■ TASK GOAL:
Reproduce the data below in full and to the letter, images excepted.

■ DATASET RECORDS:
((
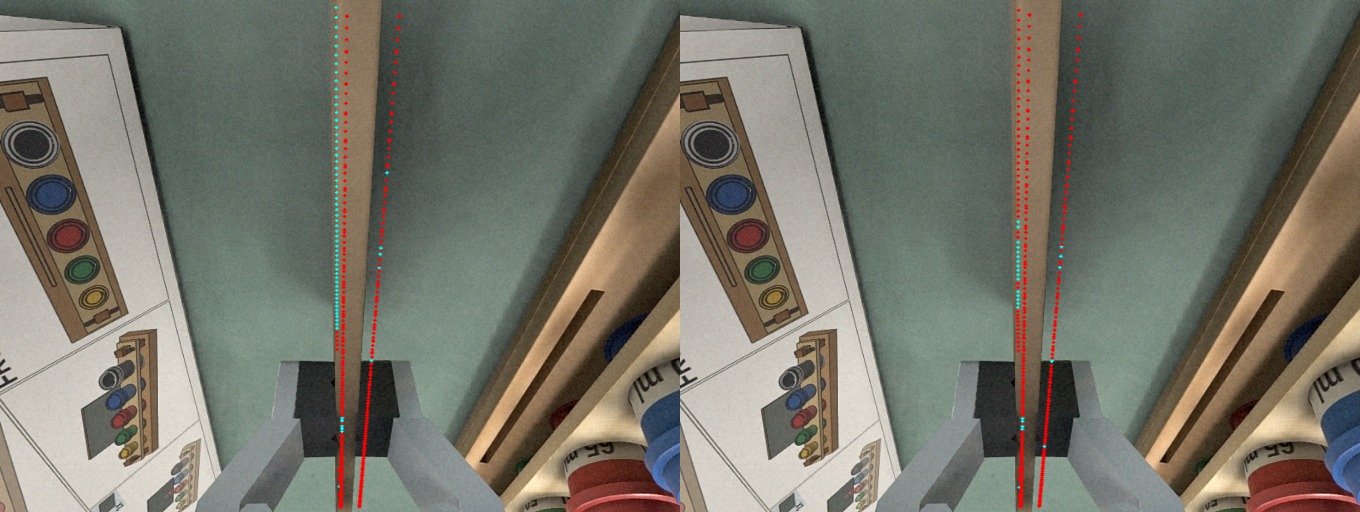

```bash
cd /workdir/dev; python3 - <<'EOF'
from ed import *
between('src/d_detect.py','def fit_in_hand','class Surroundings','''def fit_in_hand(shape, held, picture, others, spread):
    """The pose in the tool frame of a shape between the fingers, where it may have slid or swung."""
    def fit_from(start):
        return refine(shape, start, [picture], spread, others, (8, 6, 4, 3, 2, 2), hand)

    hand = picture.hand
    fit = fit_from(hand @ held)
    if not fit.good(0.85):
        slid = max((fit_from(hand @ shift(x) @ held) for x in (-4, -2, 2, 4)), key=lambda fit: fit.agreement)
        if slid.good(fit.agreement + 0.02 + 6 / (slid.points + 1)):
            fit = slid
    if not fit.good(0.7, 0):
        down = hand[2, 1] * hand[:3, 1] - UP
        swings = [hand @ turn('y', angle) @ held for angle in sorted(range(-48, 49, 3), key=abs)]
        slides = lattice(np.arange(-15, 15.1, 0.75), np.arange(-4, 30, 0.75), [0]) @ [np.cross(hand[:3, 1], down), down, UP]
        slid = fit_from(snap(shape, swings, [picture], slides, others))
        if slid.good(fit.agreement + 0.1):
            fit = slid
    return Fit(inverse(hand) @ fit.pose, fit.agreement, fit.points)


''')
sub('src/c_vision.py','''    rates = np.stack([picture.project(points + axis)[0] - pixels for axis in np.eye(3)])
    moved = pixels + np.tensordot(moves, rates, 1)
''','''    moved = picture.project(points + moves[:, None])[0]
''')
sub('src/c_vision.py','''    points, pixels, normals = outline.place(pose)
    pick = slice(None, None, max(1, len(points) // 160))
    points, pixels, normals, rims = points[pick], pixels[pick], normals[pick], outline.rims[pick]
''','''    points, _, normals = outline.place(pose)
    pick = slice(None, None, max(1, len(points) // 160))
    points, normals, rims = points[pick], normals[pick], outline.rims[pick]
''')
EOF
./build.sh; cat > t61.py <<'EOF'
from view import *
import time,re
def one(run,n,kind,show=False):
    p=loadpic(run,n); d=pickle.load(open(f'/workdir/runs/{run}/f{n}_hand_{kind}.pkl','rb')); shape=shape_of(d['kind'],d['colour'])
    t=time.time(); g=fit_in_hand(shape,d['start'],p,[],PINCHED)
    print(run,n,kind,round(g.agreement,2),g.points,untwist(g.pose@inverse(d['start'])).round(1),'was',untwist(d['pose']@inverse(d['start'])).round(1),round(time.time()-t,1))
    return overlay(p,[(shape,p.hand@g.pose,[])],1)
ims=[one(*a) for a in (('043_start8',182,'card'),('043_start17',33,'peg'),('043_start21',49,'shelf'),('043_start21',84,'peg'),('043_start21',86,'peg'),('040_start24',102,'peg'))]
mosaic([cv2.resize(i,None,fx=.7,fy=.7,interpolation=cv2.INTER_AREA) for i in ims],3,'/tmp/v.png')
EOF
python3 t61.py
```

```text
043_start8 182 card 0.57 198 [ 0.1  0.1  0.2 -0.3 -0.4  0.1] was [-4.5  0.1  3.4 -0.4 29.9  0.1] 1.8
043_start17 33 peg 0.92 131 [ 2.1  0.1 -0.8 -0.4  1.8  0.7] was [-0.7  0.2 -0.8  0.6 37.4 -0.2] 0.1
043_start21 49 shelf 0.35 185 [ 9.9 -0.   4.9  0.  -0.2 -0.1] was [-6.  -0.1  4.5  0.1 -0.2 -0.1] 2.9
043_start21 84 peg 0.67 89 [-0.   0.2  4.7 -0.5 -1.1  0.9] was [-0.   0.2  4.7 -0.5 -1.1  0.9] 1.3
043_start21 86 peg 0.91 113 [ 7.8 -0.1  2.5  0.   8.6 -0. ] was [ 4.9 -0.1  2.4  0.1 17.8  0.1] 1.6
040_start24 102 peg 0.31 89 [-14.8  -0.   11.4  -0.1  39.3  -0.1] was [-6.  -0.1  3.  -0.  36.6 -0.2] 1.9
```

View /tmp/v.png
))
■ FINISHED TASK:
```bash
cd /workdir/dev; python3 - <<'EOF'
from ed import *
between('src/d_detect.py','def fit_in_hand','class Surroundings','''def fit_in_hand(shape, held, picture, others, spread):
    """The pose in the tool frame of a shape between the fingers, where it may have slid or swung."""
    def fit_from(start):
        return refine(shape, start, [picture], spread, others, (8, 6, 4, 3, 2, 2), hand)

    hand = picture.hand
    fit = fit_from(hand @ held)
    if not fit.good(0.85):
        slid = max((fit_from(hand @ shift(x) @ held) for x in (-4, -2, 2, 4)), key=lambda fit: fit.agreement)
        if slid.good(fit.agreement + 0.02 + 6 / (slid.points + 1)):
            fit = slid
    if not fit.good(0.7, 0):
        down = hand[2, 1] * hand[:3, 1] - UP
        swings = [hand @ turn('y', angle) @ held for angle in sorted(range(-48, 49, 3), key=abs)]
        slides = lattice(np.arange(-15, 15.1, 0.75), np.arange(-4, 30, 0.75), [0]) @ [np.cross(hand[:3, 1], down), down, UP]
        slid = fit_from(snap(shape, swings, [picture], slides, others))
        if slid.good(fit.agreement + 0.1):
            fit = slid
    return Fit(inverse(hand) @ fit.pose, fit.agreement, fit.points)


''')
sub('src/c_vision.py','''    rates = np.stack([picture.project(points + axis)[0] - pixels for axis in np.eye(3)])
    moved = pixels + np.tensordot(moves, rates, 1)
''','''    moved = picture.project(points + moves[:, None])[0]
''')
sub('src/c_vision.py','''    points, pixels, normals = outline.place(pose)
    pick = slice(None, None, max(1, len(points) // 160))
    points, pixels, normals, rims = points[pick], pixels[pick], normals[pick], outline.rims[pick]
''','''    points, _, normals = outline.place(pose)
    pick = slice(None, None, max(1, len(points) // 160))
    points, normals, rims = points[pick], normals[pick], outline.rims[pick]
''')
EOF
./build.sh; cat > t61.py <<'EOF'
from view import *
import time,re
def one(run,n,kind,show=False):
    p=loadpic(run,n); d=pickle.load(open(f'/workdir/runs/{run}/f{n}_hand_{kind}.pkl','rb')); shape=shape_of(d['kind'],d['colour'])
    t=time.time(); g=fit_in_hand(shape,d['start'],p,[],PINCHED)
    print(run,n,kind,round(g.agreement,2),g.points,untwist(g.pose@inverse(d['start'])).round(1),'was',untwist(d['pose']@inverse(d['start'])).round(1),round(time.time()-t,1))
    return overlay(p,[(shape,p.hand@g.pose,[])],1)
ims=[one(*a) for a in (('043_start8',182,'card'),('043_start17',33,'peg'),('043_start21',49,'shelf'),('043_start21',84,'peg'),('043_start21',86,'peg'),('040_start24',102,'peg'))]
mosaic([cv2.resize(i,None,fx=.7,fy=.7,interpolation=cv2.INTER_AREA) for i in ims],3,'/tmp/v.png')
EOF
python3 t61.py
```

```text
043_start8 182 card 0.57 198 [ 0.1  0.1  0.2 -0.3 -0.4  0.1] was [-4.5  0.1  3.4 -0.4 29.9  0.1] 1.8
043_start17 33 peg 0.92 131 [ 2.1  0.1 -0.8 -0.4  1.8  0.7] was [-0.7  0.2 -0.8  0.6 37.4 -0.2] 0.1
043_start21 49 shelf 0.35 185 [ 9.9 -0.   4.9  0.  -0.2 -0.1] was [-6.  -0.1  4.5  0.1 -0.2 -0.1] 2.9
043_start21 84 peg 0.67 89 [-0.   0.2  4.7 -0.5 -1.1  0.9] was [-0.   0.2  4.7 -0.5 -1.1  0.9] 1.3
043_start21 86 peg 0.91 113 [ 7.8 -0.1  2.5  0.   8.6 -0. ] was [ 4.9 -0.1  2.4  0.1 17.8  0.1] 1.6
040_start24 102 peg 0.31 89 [-14.8  -0.   11.4  -0.1  39.3  -0.1] was [-6.  -0.1  3.  -0.  36.6 -0.2] 1.9
```

View /tmp/v.png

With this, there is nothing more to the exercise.